The American Book of the Dead: September 11

Wednesday, July 14

September 11

I was lying when I said I wasn’t going to give any backstory. 2001. September 11. In a way, it started the rest of my life, all our lives. I was sitting on the couch with a cup of coffee in my right hand, watching the early morning news. I had spent the morning walking the dog around the neighborhood--I bought myself an egg sandwich and an orange juice, someone eagerly handed me an election flyer: I felt like I belonged to the timeless city. I was waiting on the couch to pick up my then-girlfriend (now-wife) who was arriving on the 9:00 train from Florida. I had forced her to leave because I thought I needed the space to write a novel. I wrote a hundred or so pages, all the while hard-up and lonely. Meanwhile she was living with an ex-boyfriend who had turned a cult member, a follower of the Falun Gong movement. I write these details because they don’t seem real exactly, rarely does my life seem interesting enough for fiction. Perhaps on that day, everybody had an equal story to tell.

On the couch: watching the "Today Show." Out of the corner of my eye a low-flying wavering plane, as if struggling.

Now--and this is important--this was a daydream I’d had before. Often sitting in my 3rd floor apartment with its rare view of the NY sky I would fantasize that a plane was flying too low. God, it’s going to crash, I would think, maybe even with a slightly drunken sense of hope--at least, then, my delusions would have some proof. Once I even heard an explosion, surprised to hear the next day that nothing happened. I knew every trajectory of planes in the sky. I hated planes. So when a plane was flying south as low as the buildings, I knew this was wrong. Something was about to be realized.

I didn’t run to the window. I didn’t want to see it crash. A Boom. I ran to the window. Oh no, I said out loud, rare for me, something people did in the movies. The World Trade Center was out our window to the left, twin overseers of our neighborhood. Imposing, thoughtful, indifferent, romantic: New York City buildings. They always seemed like a fiction, a white smoky haze about them, as if superimposed against the blue screen of the sky. They were just too tall.

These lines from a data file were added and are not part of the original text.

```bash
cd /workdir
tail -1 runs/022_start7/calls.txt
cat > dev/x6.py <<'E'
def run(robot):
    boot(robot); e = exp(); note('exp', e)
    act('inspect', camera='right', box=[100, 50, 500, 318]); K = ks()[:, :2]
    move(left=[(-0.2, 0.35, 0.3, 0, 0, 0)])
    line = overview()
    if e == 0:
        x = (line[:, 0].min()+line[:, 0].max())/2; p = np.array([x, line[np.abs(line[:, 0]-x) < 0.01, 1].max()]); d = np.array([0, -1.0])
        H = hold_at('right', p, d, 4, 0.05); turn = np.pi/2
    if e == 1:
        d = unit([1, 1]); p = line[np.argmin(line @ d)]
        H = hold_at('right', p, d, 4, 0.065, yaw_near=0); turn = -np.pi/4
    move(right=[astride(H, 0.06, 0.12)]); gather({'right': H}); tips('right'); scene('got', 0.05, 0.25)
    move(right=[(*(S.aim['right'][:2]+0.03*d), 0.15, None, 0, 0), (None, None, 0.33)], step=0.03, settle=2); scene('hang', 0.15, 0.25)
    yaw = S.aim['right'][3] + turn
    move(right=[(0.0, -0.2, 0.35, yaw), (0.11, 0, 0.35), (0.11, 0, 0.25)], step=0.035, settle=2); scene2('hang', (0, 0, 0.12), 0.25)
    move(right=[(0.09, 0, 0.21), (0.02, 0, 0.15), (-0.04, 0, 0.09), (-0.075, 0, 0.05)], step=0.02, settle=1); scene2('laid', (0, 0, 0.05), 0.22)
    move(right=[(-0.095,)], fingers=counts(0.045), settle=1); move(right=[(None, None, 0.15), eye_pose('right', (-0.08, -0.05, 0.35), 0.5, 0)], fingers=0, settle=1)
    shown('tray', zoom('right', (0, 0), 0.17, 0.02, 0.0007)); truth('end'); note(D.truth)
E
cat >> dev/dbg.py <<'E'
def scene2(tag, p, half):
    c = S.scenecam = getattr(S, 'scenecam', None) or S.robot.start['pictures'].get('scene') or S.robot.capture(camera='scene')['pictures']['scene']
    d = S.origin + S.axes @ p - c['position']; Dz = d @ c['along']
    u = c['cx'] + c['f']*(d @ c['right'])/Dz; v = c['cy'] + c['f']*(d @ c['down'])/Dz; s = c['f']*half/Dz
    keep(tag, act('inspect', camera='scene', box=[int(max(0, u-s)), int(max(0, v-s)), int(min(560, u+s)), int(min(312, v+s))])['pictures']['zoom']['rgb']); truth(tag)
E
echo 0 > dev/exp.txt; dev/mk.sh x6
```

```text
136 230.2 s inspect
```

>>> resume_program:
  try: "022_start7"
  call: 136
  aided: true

A black smoking hole in building, jagged and fragmented. Many people must be dying in there. I went out on the fire escape to watch. Felt guilty, came back inside. Got my camera, took one picture which I still haven’t developed. Checked the news. Still interviewing somebody about a book. Another boom, a cloud of fire, and an excited shout of "Woe" from the Chinatown onlookers. They were shocked but entertained--not despicably, I suppose. Life is boring, uniform, and this was something different. It was even magical, in the sense of seeming both fake and uncommonly alive.

I had to leave to get to the train station. I hailed a cab--probably the last empty cab in New York for the next few days--and rode Uptown with a smiling Pakistani man who spoke with an embarrassed, maybe grateful, smile that this was probably an act of terrorism.

I tell this, as if it needs justifying, because it informed the rest of my life. Mainly, it influenced my life with my girlfriend, who became my wife. We almost immediately had a child, a September 11th baby, now called the Doomers. We then married, on Halloween--which in times of marital crisis is too ironic to consider. I also started thinking about more esoteric ideas--trying to find proof of God, rather than just a description. It might have to do with being a part of all that death. To be living a relatively mild life and then to be thrust into war was a profound experience. It made me feel empathetic with history--that is, part of the human race. Also I was part of something that was the beginning of the end of the world. Instinctively, I must have known it was coming.

The worst part of Sept. 11 for me--short of the tragedy--was seeing a nightmare actually come to life. The writer’s job is to believe in made-up stories as if they were true. If it wasn’t so, there would be no energy to write them. But this was something I’d imagined actually come to life--and if I believed in something I was writing, I was still protected by the feeling that I am God of my world and I can change it as I please, nothing is permanent. The God who writes the fiction of our lives was doing as he pleased that day. From that day forth I had the disturbing sense that some illusions may be real.